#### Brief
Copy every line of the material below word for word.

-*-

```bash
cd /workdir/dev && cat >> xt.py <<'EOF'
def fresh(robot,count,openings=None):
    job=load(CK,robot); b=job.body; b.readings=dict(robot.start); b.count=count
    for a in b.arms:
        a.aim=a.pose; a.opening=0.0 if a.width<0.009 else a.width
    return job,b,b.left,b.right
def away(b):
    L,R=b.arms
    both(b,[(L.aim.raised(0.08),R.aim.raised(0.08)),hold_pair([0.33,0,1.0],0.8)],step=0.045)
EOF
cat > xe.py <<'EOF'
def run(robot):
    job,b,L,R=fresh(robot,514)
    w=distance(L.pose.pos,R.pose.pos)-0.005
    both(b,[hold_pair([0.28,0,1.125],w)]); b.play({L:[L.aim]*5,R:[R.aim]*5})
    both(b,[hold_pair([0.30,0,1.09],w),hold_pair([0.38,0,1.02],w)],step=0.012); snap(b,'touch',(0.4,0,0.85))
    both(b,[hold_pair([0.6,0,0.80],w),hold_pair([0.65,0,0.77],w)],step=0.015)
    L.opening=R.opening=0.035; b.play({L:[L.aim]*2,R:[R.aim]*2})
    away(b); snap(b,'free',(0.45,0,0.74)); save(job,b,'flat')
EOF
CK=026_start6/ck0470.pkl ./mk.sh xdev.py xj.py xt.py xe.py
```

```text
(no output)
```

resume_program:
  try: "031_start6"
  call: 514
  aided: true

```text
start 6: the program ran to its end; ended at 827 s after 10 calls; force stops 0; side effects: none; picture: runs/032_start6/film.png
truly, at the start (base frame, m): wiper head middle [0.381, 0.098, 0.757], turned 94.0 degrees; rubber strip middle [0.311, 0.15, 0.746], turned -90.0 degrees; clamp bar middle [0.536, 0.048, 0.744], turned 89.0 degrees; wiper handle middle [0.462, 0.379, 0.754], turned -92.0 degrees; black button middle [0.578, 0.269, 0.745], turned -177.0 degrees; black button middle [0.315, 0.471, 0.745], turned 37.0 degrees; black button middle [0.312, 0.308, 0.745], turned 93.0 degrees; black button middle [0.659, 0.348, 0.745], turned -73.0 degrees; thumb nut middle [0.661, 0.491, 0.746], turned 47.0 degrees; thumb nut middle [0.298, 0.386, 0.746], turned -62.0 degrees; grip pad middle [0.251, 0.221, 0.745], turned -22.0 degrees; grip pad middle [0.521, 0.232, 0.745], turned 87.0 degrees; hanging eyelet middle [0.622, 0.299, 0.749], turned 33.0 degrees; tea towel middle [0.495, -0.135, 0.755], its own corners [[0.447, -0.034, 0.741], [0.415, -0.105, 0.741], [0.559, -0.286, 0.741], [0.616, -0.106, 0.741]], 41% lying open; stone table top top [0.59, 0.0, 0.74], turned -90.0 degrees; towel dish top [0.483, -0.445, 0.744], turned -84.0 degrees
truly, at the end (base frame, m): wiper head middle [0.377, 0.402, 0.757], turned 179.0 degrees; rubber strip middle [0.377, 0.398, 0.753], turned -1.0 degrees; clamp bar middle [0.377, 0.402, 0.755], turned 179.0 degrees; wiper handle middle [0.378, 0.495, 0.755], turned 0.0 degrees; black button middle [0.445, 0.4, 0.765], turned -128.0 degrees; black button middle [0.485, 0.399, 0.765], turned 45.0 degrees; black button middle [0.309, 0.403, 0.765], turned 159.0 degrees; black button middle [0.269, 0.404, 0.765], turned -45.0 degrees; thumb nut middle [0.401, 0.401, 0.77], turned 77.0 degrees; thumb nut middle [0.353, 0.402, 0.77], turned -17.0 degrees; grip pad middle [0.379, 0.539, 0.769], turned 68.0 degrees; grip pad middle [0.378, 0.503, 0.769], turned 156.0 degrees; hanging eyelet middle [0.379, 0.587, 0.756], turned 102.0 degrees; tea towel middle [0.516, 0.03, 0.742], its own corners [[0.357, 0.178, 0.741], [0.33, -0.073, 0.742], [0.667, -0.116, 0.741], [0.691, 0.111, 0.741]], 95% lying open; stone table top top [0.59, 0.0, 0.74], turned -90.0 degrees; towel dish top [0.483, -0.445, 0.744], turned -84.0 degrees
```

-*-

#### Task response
```bash
cd /workdir/dev && cat >> xt.py <<'EOF'
def fresh(robot,count,openings=None):
    job=load(CK,robot); b=job.body; b.readings=dict(robot.start); b.count=count
    for a in b.arms:
        a.aim=a.pose; a.opening=0.0 if a.width<0.009 else a.width
    return job,b,b.left,b.right
def away(b):
    L,R=b.arms
    both(b,[(L.aim.raised(0.08),R.aim.raised(0.08)),hold_pair([0.33,0,1.0],0.8)],step=0.045)
EOF
cat > xe.py <<'EOF'
def run(robot):
    job,b,L,R=fresh(robot,514)
    w=distance(L.pose.pos,R.pose.pos)-0.005
    both(b,[hold_pair([0.28,0,1.125],w)]); b.play({L:[L.aim]*5,R:[R.aim]*5})
    both(b,[hold_pair([0.30,0,1.09],w),hold_pair([0.38,0,1.02],w)],step=0.012); snap(b,'touch',(0.4,0,0.85))
    both(b,[hold_pair([0.6,0,0.80],w),hold_pair([0.65,0,0.77],w)],step=0.015)
    L.opening=R.opening=0.035; b.play({L:[L.aim]*2,R:[R.aim]*2})
    away(b); snap(b,'free',(0.45,0,0.74)); save(job,b,'flat')
EOF
CK=026_start6/ck0470.pkl ./mk.sh xdev.py xj.py xt.py xe.py
```

```text
(no output)
```

resume_program:
  try: "031_start6"
  call: 514
  aided: true

```text
start 6: the program ran to its end; ended at 827 s after 10 calls; force stops 0; side effects: none; picture: runs/032_start6/film.png
truly, at the start (base frame, m): wiper head middle [0.381, 0.098, 0.757], turned 94.0 degrees; rubber strip middle [0.311, 0.15, 0.746], turned -90.0 degrees; clamp bar middle [0.536, 0.048, 0.744], turned 89.0 degrees; wiper handle middle [0.462, 0.379, 0.754], turned -92.0 degrees; black button middle [0.578, 0.269, 0.745], turned -177.0 degrees; black button middle [0.315, 0.471, 0.745], turned 37.0 degrees; black button middle [0.312, 0.308, 0.745], turned 93.0 degrees; black button middle [0.659, 0.348, 0.745], turned -73.0 degrees; thumb nut middle [0.661, 0.491, 0.746], turned 47.0 degrees; thumb nut middle [0.298, 0.386, 0.746], turned -62.0 degrees; grip pad middle [0.251, 0.221, 0.745], turned -22.0 degrees; grip pad middle [0.521, 0.232, 0.745], turned 87.0 degrees; hanging eyelet middle [0.622, 0.299, 0.749], turned 33.0 degrees; tea towel middle [0.495, -0.135, 0.755], its own corners [[0.447, -0.034, 0.741], [0.415, -0.105, 0.741], [0.559, -0.286, 0.741], [0.616, -0.106, 0.741]], 41% lying open; stone table top top [0.59, 0.0, 0.74], turned -90.0 degrees; towel dish top [0.483, -0.445, 0.744], turned -84.0 degrees
truly, at the end (base frame, m): wiper head middle [0.377, 0.402, 0.757], turned 179.0 degrees; rubber strip middle [0.377, 0.398, 0.753], turned -1.0 degrees; clamp bar middle [0.377, 0.402, 0.755], turned 179.0 degrees; wiper handle middle [0.378, 0.495, 0.755], turned 0.0 degrees; black button middle [0.445, 0.4, 0.765], turned -128.0 degrees; black button middle [0.485, 0.399, 0.765], turned 45.0 degrees; black button middle [0.309, 0.403, 0.765], turned 159.0 degrees; black button middle [0.269, 0.404, 0.765], turned -45.0 degrees; thumb nut middle [0.401, 0.401, 0.77], turned 77.0 degrees; thumb nut middle [0.353, 0.402, 0.77], turned -17.0 degrees; grip pad middle [0.379, 0.539, 0.769], turned 68.0 degrees; grip pad middle [0.378, 0.503, 0.769], turned 156.0 degrees; hanging eyelet middle [0.379, 0.587, 0.756], turned 102.0 degrees; tea towel middle [0.516, 0.03, 0.742], its own corners [[0.357, 0.178, 0.741], [0.33, -0.073, 0.742], [0.667, -0.116, 0.741], [0.691, 0.111, 0.741]], 95% lying open; stone table top top [0.59, 0.0, 0.74], turned -90.0 degrees; towel dish top [0.483, -0.445, 0.744], turned -84.0 degrees
```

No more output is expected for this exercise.